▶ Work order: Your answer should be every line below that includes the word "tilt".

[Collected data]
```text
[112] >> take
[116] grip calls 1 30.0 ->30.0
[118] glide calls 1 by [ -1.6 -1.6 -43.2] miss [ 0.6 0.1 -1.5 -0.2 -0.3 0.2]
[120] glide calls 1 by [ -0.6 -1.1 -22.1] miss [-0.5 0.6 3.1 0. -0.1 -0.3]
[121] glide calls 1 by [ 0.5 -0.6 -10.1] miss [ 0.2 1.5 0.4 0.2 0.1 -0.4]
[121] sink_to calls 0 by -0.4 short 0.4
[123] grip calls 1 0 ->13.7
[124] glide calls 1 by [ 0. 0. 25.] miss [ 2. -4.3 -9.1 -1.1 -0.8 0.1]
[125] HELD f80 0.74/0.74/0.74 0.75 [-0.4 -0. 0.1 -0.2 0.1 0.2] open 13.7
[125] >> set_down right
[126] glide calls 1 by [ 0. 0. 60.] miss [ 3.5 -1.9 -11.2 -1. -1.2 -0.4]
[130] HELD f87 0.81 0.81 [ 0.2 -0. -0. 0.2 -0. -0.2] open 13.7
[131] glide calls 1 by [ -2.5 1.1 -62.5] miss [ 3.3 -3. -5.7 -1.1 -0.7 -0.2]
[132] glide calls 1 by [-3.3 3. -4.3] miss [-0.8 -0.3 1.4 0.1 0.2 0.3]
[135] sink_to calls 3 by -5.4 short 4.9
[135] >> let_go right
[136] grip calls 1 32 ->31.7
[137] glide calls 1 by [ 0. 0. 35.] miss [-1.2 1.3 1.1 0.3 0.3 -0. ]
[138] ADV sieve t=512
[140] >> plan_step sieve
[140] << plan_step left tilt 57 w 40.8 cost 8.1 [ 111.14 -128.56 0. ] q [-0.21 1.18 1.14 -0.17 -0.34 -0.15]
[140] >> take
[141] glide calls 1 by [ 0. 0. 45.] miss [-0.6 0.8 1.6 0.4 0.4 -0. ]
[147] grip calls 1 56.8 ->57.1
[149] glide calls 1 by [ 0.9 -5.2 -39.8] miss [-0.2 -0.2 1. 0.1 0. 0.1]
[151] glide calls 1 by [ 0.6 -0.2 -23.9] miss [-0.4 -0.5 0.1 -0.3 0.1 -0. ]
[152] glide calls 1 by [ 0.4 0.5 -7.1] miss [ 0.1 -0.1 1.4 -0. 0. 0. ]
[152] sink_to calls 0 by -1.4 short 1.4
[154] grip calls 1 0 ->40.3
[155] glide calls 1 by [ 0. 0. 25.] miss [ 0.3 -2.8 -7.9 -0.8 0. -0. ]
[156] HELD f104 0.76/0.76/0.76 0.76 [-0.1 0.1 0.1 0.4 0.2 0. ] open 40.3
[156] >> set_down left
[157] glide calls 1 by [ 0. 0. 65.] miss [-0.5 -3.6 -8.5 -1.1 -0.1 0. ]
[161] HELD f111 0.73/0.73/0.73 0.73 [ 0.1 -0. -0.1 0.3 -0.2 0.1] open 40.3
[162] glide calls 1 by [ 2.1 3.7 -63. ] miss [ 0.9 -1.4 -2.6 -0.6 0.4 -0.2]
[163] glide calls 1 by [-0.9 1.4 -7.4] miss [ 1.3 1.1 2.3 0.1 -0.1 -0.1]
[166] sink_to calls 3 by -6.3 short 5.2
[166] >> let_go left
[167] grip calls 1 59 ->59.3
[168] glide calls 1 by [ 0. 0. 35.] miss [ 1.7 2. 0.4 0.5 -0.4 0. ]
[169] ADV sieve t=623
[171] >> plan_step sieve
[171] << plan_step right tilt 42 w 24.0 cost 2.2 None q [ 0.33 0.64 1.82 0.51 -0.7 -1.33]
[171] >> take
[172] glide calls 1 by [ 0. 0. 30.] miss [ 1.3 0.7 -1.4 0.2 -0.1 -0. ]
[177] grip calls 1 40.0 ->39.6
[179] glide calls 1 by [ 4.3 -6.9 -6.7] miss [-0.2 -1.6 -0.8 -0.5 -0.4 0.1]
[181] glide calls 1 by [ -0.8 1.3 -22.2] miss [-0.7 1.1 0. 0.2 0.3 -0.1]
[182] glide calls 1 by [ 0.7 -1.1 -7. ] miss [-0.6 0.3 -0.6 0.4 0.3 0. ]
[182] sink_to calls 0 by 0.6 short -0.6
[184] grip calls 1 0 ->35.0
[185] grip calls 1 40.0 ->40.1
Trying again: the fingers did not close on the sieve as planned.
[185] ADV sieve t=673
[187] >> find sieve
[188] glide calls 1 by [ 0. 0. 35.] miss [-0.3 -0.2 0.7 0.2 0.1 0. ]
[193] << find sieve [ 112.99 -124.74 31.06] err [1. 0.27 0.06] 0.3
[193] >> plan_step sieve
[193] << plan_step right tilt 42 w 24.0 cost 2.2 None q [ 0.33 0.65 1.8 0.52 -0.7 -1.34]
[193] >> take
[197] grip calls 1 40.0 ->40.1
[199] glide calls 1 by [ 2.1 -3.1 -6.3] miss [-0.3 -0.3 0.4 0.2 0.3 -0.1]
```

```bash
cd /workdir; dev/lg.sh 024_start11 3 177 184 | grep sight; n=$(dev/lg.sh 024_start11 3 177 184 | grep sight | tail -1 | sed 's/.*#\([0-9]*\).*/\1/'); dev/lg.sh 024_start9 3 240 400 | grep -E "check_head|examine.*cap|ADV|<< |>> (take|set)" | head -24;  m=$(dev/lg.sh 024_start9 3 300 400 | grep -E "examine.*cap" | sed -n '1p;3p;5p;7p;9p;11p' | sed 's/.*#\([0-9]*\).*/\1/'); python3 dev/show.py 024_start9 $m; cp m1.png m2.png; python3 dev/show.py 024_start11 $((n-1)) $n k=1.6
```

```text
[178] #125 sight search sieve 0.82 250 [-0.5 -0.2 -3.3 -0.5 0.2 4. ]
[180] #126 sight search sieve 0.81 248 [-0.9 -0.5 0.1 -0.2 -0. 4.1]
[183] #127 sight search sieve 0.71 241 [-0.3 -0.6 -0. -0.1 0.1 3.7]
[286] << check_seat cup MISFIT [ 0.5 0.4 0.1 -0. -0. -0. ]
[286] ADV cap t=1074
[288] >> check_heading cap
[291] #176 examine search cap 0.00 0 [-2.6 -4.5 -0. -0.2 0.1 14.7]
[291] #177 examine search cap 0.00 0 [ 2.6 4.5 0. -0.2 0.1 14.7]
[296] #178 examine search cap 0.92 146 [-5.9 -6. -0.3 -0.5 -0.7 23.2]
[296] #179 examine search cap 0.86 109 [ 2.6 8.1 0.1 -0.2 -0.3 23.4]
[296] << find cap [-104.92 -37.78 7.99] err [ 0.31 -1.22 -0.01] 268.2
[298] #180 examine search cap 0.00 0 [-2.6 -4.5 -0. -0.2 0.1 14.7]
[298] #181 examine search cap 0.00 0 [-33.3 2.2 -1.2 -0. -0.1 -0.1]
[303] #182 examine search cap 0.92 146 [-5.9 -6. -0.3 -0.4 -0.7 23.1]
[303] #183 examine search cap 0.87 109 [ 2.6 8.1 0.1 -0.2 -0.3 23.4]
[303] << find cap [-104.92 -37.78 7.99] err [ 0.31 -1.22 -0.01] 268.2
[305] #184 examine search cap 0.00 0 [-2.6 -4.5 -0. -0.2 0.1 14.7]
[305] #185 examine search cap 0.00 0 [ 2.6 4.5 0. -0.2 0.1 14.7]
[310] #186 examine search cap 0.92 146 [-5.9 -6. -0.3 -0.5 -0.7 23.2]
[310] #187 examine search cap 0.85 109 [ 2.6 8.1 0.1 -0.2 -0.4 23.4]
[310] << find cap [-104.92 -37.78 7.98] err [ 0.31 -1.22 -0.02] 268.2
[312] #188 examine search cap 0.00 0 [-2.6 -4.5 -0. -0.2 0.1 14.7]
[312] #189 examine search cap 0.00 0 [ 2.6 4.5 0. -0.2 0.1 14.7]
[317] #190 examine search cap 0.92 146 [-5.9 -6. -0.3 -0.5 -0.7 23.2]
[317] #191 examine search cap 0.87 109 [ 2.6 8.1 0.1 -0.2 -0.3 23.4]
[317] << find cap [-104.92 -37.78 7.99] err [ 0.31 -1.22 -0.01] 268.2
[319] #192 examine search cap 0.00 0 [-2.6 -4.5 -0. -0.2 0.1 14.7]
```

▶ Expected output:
[140] << plan_step left tilt 57 w 40.8 cost 8.1 [ 111.14 -128.56 0. ] q [-0.21 1.18 1.14 -0.17 -0.34 -0.15]
[171] << plan_step right tilt 42 w 24.0 cost 2.2 None q [ 0.33 0.64 1.82 0.51 -0.7 -1.33]
[193] << plan_step right tilt 42 w 24.0 cost 2.2 None q [ 0.33 0.65 1.8 0.52 -0.7 -1.34]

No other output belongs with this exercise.